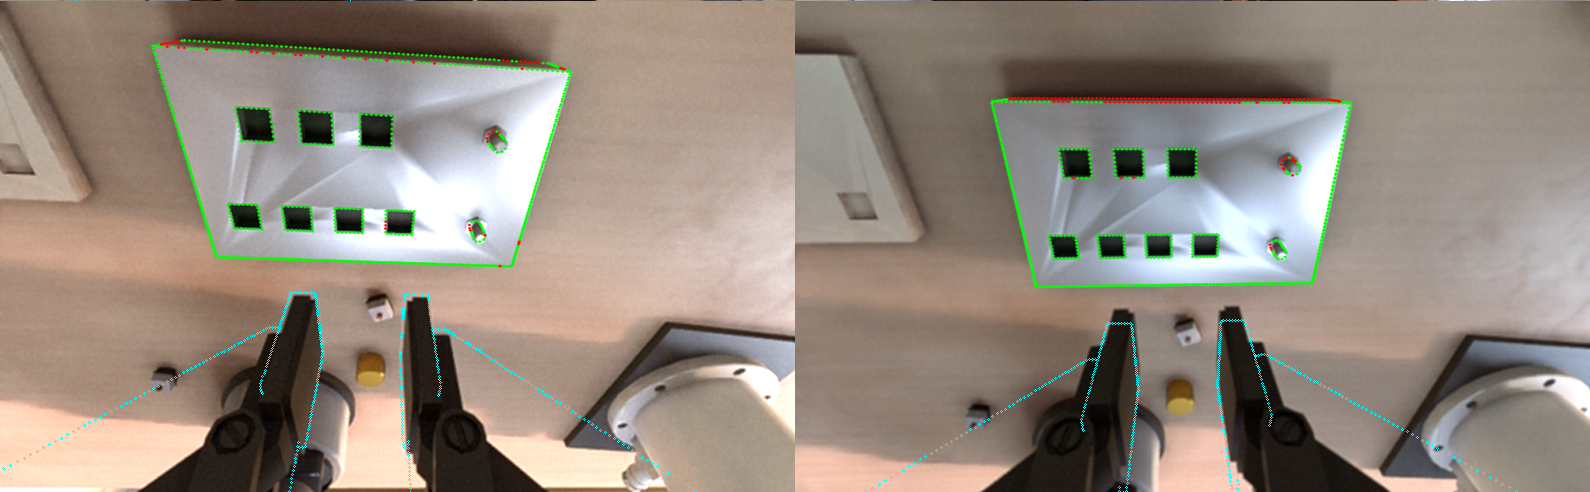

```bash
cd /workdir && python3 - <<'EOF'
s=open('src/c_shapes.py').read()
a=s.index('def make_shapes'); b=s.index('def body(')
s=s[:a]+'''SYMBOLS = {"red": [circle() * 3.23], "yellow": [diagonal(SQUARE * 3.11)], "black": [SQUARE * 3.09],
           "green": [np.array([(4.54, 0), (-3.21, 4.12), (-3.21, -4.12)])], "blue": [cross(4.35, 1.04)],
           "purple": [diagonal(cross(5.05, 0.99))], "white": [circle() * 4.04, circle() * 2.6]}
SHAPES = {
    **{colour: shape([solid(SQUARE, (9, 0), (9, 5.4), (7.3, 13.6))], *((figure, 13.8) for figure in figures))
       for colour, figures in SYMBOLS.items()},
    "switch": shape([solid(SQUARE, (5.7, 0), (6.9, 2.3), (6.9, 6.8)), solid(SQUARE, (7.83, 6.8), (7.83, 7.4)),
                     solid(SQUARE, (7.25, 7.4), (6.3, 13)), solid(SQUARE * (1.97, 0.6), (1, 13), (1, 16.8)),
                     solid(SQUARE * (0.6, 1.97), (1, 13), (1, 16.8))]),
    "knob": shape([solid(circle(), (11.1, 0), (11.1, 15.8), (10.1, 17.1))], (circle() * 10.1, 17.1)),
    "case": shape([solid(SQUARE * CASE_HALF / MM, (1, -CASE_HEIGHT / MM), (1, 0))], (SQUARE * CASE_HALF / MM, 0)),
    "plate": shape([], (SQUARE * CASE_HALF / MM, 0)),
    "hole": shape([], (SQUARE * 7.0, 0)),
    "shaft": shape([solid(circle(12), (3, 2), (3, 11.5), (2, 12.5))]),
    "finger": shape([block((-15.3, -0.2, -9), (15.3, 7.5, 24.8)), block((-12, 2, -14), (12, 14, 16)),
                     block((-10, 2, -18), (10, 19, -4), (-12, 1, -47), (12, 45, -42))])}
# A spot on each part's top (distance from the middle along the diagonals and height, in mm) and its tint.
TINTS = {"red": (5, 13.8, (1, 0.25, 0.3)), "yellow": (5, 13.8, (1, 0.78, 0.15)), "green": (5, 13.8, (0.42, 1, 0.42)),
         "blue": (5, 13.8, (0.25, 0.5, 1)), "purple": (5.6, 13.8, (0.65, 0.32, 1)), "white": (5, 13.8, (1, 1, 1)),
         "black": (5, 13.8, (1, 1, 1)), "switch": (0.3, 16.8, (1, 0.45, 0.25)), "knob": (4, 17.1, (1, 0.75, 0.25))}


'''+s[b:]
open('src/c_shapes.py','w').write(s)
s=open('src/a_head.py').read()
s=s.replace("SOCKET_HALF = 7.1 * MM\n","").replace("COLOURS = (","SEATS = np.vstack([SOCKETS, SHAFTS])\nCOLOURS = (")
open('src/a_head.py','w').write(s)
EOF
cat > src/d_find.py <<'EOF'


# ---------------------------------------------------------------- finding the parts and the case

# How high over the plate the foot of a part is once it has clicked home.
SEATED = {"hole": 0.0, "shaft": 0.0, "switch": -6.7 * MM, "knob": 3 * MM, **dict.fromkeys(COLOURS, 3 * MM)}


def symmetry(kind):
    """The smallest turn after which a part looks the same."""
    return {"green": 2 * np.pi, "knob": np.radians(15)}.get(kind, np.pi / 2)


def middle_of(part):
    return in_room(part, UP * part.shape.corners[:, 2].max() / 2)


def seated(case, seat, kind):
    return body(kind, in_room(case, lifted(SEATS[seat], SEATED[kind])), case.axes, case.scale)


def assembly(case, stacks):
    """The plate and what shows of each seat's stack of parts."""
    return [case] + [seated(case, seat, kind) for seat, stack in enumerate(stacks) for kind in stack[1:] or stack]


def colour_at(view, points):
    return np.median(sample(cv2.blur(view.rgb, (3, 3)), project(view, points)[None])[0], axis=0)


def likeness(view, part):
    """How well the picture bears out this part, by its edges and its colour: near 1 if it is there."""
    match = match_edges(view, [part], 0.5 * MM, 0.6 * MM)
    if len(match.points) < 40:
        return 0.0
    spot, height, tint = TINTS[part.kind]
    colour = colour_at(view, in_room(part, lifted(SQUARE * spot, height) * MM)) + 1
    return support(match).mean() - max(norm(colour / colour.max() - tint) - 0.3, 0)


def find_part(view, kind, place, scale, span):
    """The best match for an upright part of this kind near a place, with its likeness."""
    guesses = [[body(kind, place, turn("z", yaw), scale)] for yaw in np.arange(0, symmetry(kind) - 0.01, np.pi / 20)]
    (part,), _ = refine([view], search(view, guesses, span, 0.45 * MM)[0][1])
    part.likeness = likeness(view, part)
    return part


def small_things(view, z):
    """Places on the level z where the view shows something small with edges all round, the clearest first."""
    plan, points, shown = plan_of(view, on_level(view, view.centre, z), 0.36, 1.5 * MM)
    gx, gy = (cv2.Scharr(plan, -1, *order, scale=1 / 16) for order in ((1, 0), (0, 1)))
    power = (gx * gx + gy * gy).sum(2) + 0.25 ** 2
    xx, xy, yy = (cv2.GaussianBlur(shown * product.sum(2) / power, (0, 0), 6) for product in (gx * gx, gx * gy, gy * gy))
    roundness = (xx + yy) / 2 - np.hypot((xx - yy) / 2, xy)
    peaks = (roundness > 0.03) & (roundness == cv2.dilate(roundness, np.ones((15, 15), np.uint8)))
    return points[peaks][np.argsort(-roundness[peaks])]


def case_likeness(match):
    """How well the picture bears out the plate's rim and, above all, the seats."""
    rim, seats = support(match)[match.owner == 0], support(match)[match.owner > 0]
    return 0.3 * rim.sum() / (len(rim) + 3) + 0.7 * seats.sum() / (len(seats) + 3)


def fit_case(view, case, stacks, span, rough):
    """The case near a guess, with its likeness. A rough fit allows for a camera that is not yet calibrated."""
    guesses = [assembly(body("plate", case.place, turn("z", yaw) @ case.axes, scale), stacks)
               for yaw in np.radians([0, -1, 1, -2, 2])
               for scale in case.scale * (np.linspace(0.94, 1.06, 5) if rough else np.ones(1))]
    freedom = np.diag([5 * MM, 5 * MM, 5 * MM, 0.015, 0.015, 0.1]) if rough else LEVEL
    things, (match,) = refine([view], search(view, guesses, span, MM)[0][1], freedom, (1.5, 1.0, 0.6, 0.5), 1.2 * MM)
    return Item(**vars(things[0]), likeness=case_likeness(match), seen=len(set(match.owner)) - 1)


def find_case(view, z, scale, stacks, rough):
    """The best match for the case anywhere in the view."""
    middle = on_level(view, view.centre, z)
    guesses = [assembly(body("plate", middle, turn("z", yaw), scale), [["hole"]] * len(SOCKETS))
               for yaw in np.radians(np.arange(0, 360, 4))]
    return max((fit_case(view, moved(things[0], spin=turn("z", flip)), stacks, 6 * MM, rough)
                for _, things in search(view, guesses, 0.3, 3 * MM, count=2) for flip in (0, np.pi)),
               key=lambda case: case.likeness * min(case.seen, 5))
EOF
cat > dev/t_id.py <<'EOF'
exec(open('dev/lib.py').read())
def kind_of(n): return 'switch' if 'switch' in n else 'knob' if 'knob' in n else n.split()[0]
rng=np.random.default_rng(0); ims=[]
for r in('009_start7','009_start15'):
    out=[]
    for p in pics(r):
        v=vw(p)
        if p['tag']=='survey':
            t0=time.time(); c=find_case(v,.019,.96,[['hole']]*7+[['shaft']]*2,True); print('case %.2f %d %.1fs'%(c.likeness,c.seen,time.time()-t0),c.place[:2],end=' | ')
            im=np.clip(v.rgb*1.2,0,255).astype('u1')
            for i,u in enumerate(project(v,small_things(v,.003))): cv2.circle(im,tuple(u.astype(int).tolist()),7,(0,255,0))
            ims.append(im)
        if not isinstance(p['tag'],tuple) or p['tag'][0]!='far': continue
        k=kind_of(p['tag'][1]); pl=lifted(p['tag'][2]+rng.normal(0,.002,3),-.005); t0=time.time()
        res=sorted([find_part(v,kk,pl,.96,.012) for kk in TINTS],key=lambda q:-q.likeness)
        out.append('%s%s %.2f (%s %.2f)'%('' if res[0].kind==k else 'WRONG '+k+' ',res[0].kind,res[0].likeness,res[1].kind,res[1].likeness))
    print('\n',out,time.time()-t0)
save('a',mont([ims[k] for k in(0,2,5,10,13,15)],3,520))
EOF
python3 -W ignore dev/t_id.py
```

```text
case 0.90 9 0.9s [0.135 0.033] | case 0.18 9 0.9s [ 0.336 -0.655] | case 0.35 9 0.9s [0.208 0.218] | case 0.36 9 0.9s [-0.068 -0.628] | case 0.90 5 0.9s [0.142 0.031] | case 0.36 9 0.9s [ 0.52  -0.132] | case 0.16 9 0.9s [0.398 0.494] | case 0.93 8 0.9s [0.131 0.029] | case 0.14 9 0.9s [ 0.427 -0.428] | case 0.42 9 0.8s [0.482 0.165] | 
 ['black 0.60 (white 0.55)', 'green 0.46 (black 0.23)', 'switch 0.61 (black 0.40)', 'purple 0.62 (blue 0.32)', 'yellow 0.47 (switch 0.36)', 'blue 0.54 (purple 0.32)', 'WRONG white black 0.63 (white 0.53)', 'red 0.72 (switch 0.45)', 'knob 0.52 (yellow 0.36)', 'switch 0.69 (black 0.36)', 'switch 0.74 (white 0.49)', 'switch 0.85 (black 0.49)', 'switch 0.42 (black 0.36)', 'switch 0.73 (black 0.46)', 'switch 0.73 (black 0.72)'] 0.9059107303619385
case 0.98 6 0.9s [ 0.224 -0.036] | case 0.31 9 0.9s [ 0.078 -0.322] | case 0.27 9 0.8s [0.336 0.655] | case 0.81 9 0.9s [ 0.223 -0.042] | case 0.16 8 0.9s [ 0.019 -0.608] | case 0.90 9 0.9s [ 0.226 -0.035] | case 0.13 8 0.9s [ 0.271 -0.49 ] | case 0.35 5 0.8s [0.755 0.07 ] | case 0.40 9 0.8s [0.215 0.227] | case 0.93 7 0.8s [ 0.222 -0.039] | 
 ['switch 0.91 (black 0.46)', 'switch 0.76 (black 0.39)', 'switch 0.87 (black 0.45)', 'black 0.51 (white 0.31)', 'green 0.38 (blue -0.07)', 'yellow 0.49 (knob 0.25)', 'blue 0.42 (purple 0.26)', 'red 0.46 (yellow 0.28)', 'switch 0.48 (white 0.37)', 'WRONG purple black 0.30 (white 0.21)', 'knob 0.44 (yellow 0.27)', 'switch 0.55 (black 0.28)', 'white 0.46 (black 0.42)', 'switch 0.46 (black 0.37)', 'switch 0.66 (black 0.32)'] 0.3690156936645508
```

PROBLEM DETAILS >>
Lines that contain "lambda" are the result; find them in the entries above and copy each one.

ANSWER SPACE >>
               key=lambda case: case.likeness * min(case.seen, 5))
        res=sorted([find_part(v,kk,pl,.96,.012) for kk in TINTS],key=lambda q:-q.likeness)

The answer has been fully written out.